フローリング材をつなぎ合わせる必要があれば、木目がずれないように注意しながら幅の広いセロハンテープで裏側から張り合わせます。

両面テープはフローリング材の四隅に加えて十字を切るようにして張るときれいに張りやすいです。

>> DIYでのフローリング張替えについて詳しく解説!(外部サイトに遷移します。)
>> 畳の上に敷くだけのフローリングマットはカビが生える?

DIYに慣れていないなら業者への依頼がおすすめ

フローリング材は畳のサイズに合わせてピッタリに切る必要があります。
サイズが合わないとフローリング材が浮いたり不自然な場所につなぎ目ができたりしてしまいます。

普段からDIYをしている人ならさほど苦労はしませんが、慣れていない場合は業者に任せたほうが安心でしょう。

なお、重ね張りによる施工は下地に問題がないことが前提です。
築年数の古い建物は下地が劣化している場合があるので、重ね張りよりも張り替えでの施工がおすすめです。

張り替え工法は畳の撤去や下地の準備、フローリング材の切断が難しいため、業者に依頼しましょう。

業者を選ぶときは、複数社に見積もりを依頼し、プラン内容や金額を比較してみてください。
金額だけでなく、提案力や対応、保証内容などもチェックしておきましょう。

和室のリフォームが得意な 施工会社を探したい!無料リフォーム会社一括見積もり依頼

和室の畳をフローリングにするときは業者に施工方法や素材を相談してみよう

フローリングの張り替え

和室の畳をフローリングにする際は、重ね張り工法か張り替え工法のどちらかで実施します。

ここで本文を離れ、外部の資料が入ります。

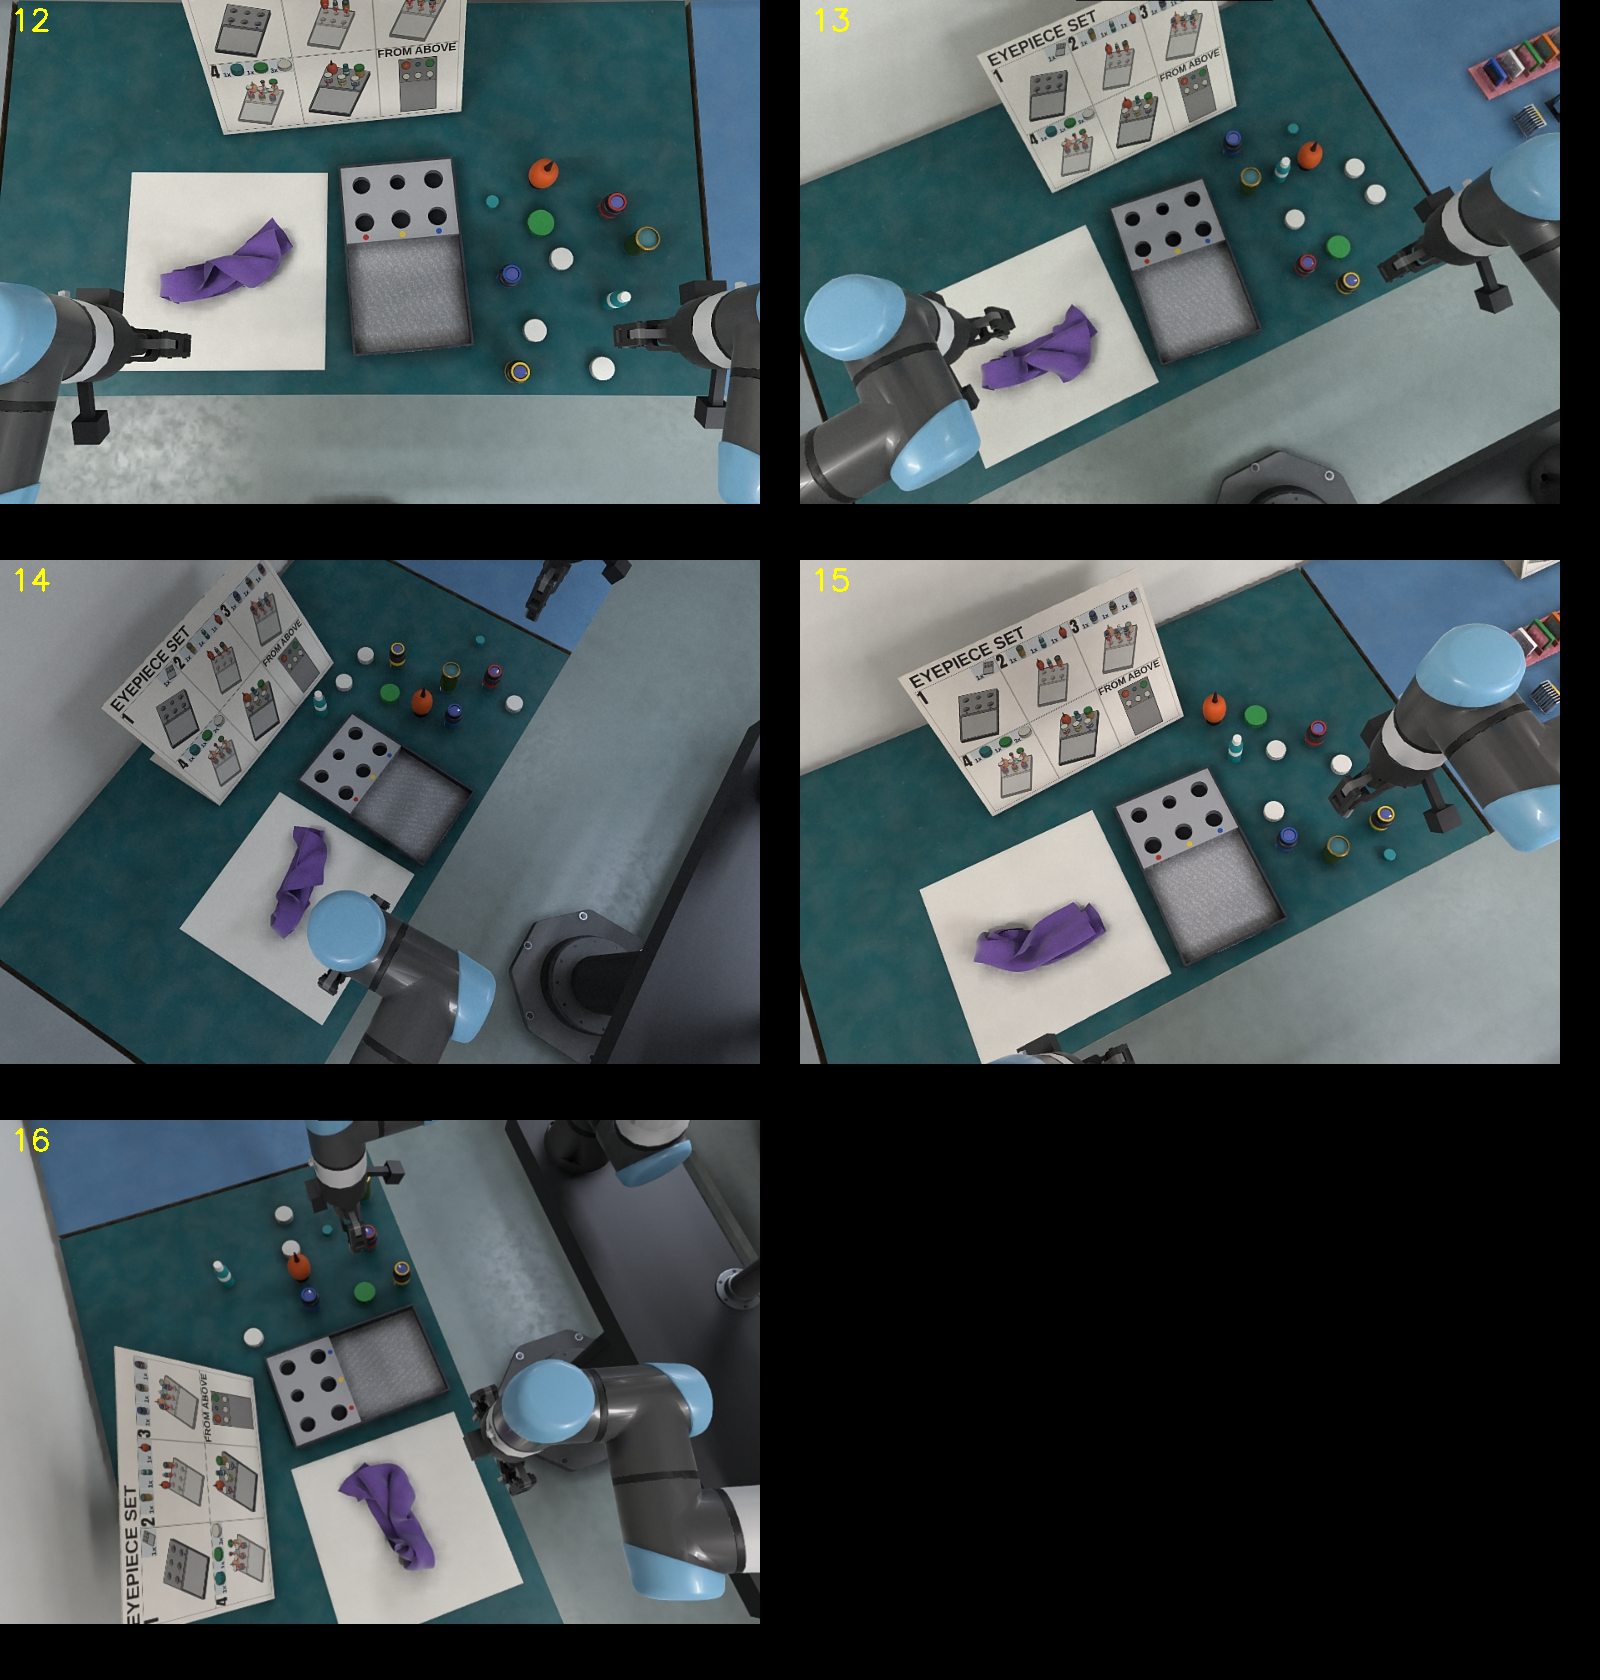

DIYでフローリングにするときは比較的簡単な重ね張り工法がおすすめです。
ウッドカーペットやクッションフロアを購入し、和室のサイズに合わせて設置しましょう。

重ね張り工法は床材の厚みで見栄えが悪くなりやすいので、見た目にこだわりたい場合は業者に張り替え工法での施工を依頼してみてください。
予算や希望している内装の雰囲気などに合わせて、業者と相談しながら、どのような床や部屋にしたいのかプランを作成していきましょう。